Preferably the apparatus according to the invention comprises a first support platform on which a first pre-assembly including the condenser is positioned and a second support platform on which a second pre-assembly is positioned, the second pre-assembly including the working fluid compressor, the expansion turbine and the heat exchanger. Alternatively the heat exchanger may form part of a third pre-assembly separate from the working fluid compressor and the expansion turbine. The second pre-assembly can be located in the engine room, or a specially ventilated cargo motor room in the deck house, of an ocean going vessel on which the apparatus is to be used. In these locations, the safety requirements that the compressor and the expansion turbine are required to meet are not as high as in other parts of the ship, for example an unventilated cargo machinery room. Preferably both pre-assemblies are mounted on respective platforms that are typically ship-mounted.
Further, by locating the working fluid compressor and the expansion turbine on the same platform as one another, they can be incorporated in to a single machine.
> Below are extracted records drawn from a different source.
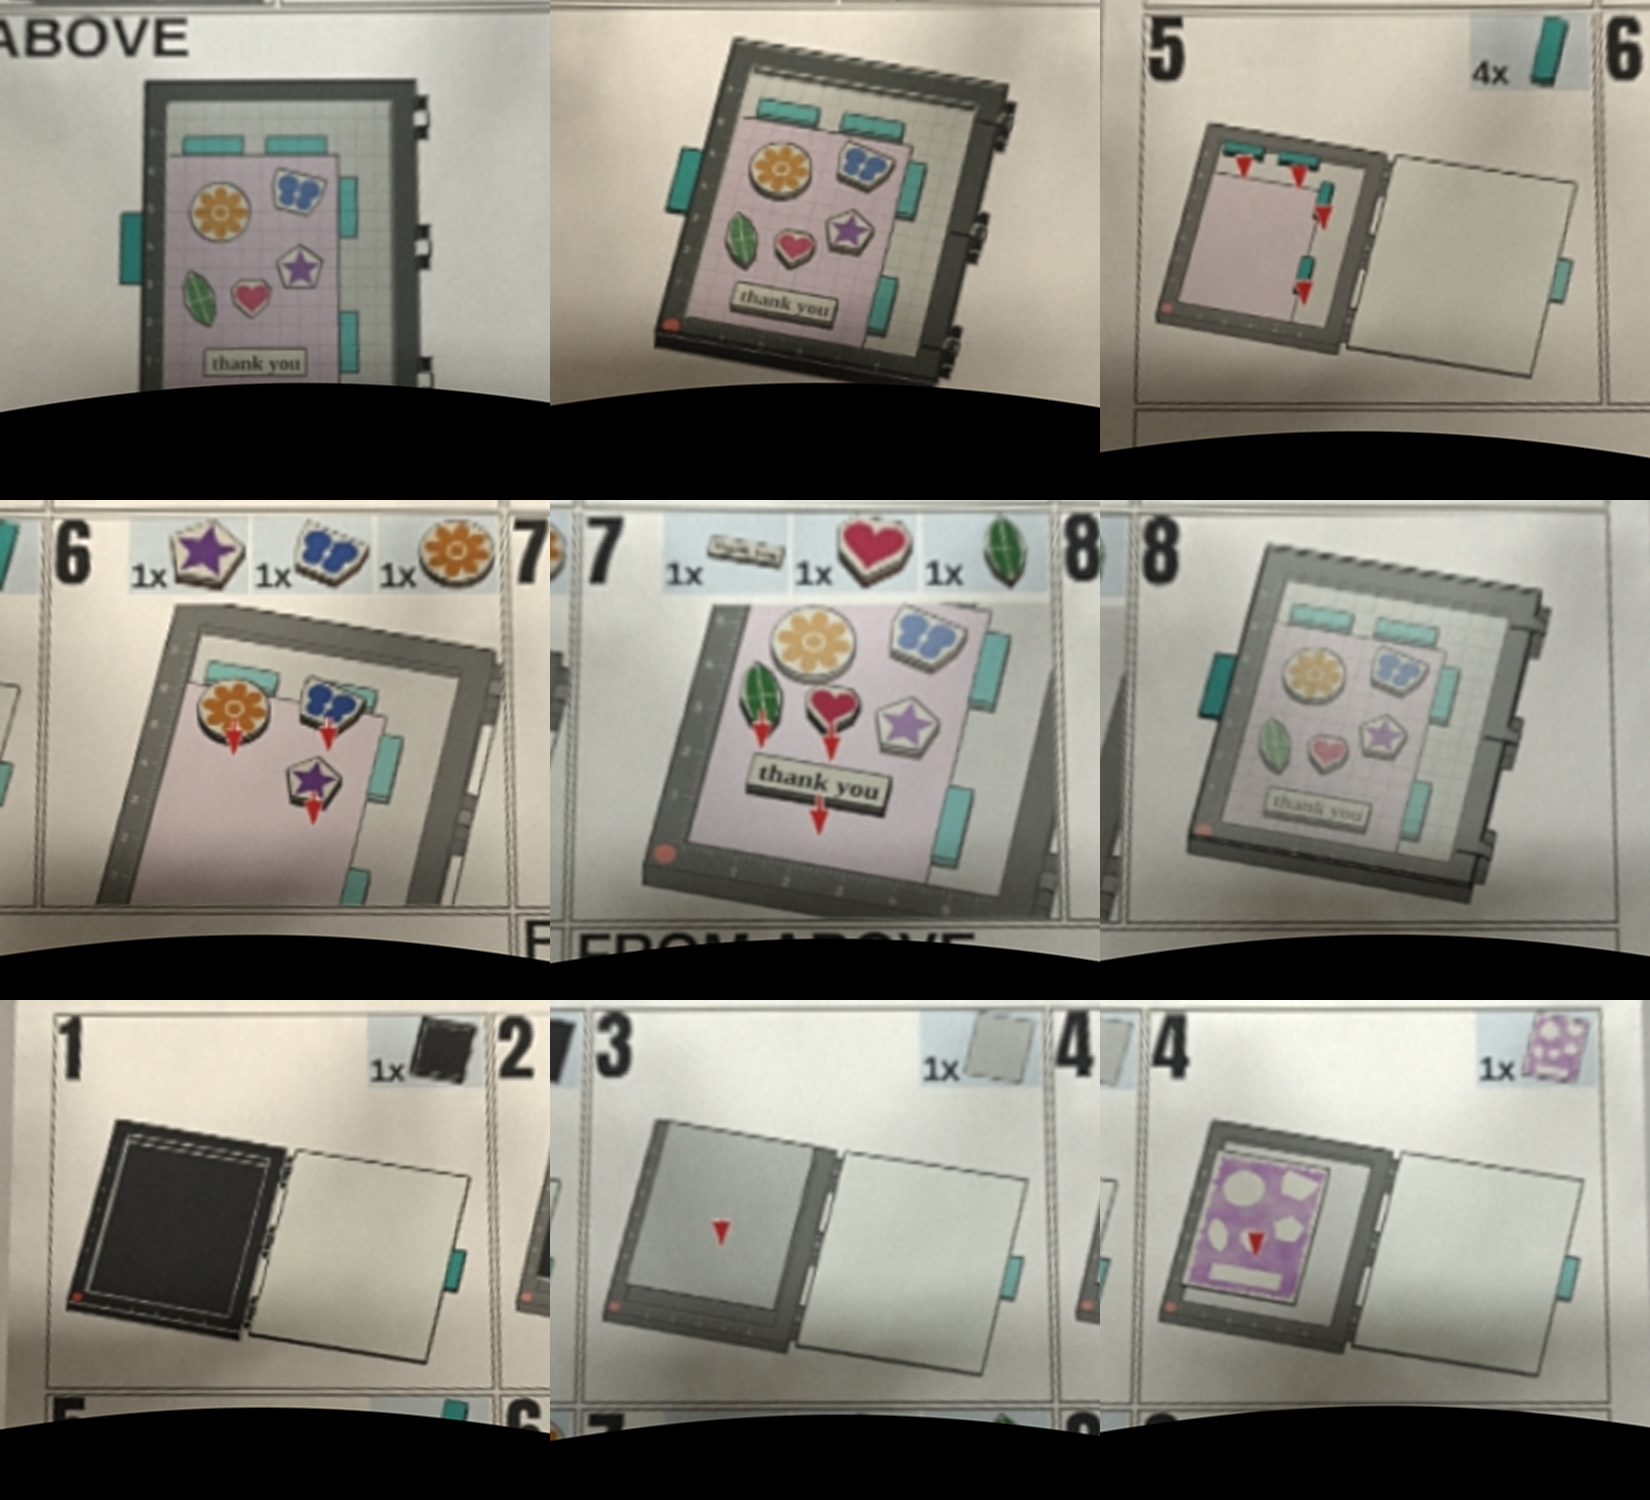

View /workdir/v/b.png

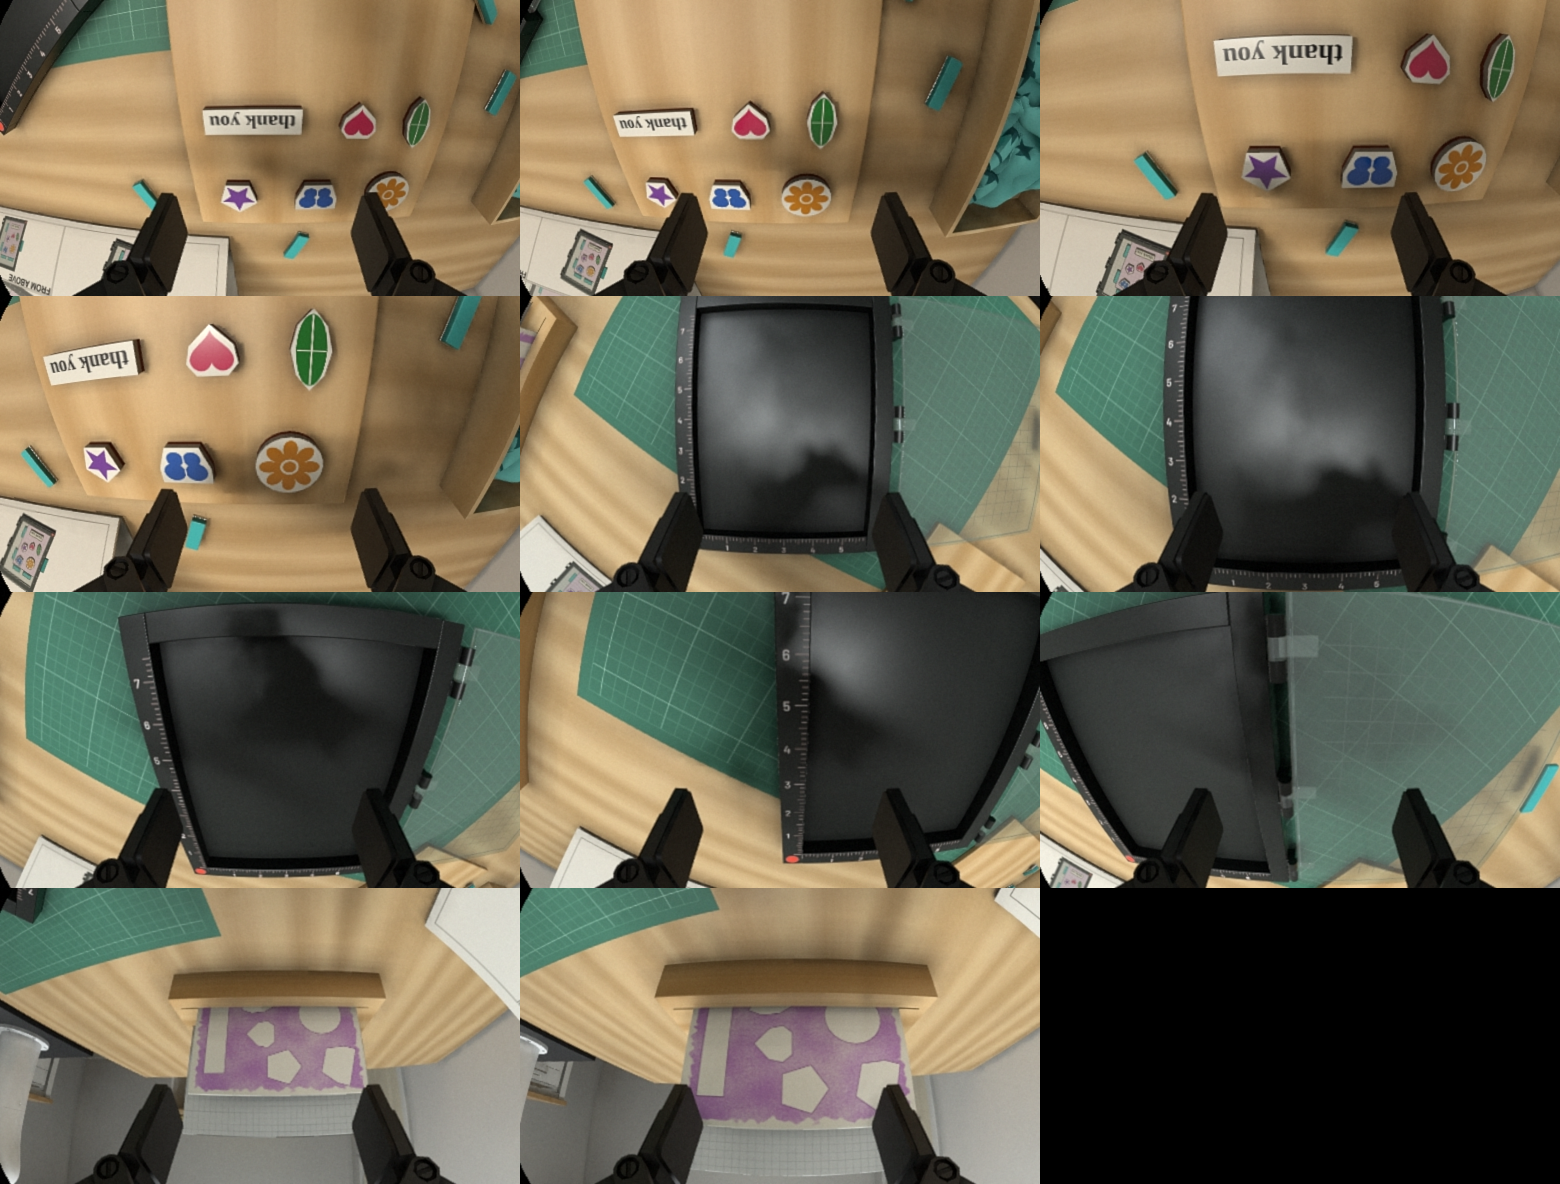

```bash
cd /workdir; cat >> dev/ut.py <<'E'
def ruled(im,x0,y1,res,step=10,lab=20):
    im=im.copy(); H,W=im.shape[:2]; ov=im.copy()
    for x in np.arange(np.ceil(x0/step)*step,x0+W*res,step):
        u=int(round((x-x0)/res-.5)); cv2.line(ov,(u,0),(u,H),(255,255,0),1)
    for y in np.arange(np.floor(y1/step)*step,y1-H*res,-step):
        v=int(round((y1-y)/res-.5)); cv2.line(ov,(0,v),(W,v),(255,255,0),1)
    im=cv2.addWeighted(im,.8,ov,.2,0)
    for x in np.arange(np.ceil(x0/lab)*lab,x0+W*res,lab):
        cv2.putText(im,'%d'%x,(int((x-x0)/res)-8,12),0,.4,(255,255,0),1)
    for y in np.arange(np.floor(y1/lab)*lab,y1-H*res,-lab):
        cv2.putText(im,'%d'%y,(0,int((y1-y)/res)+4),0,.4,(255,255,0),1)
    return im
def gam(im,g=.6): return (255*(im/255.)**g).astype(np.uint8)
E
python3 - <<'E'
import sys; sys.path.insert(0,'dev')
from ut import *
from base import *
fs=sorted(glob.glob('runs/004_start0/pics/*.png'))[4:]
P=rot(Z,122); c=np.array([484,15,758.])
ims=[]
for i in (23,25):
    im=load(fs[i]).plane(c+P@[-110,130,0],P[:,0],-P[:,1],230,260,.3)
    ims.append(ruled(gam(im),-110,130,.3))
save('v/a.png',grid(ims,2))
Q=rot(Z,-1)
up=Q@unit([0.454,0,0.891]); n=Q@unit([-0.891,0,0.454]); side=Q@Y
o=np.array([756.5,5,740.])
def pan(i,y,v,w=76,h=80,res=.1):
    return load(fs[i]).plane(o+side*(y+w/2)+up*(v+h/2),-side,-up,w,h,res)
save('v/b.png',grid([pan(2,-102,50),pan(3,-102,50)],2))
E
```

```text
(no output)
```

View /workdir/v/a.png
Not only does employing a single working fluid compression/expansion machine simplify the apparatus, it also facilitates testing of the machinery prior to assembly of the apparatus according to the invention on board ship. If desired, a plurality of such compression/expansion machines may be provided in parallel, typically with only one operating at any one time. Such an arrangement enables continuous operation of the working fluid cycle even if it is needed to take a machine in operation off-line for maintenance. The first pre-assembly is preferably located in the cargo machinery room within the deck house of the ocean going vessel. The first pre-assembly preferably includes the or each chamber in which the mixing of the boiled-off natural gas vapour, either upstream or downstream of the condensation, or both, with liquid natural gas from storage is performed. Alternatively the mixing chambers can be installed on board the ship.
Preferably the working fluid compressor and the expansion turbine employ seals of a kind which minimise leakage of working fluid out of the working fluid cycle.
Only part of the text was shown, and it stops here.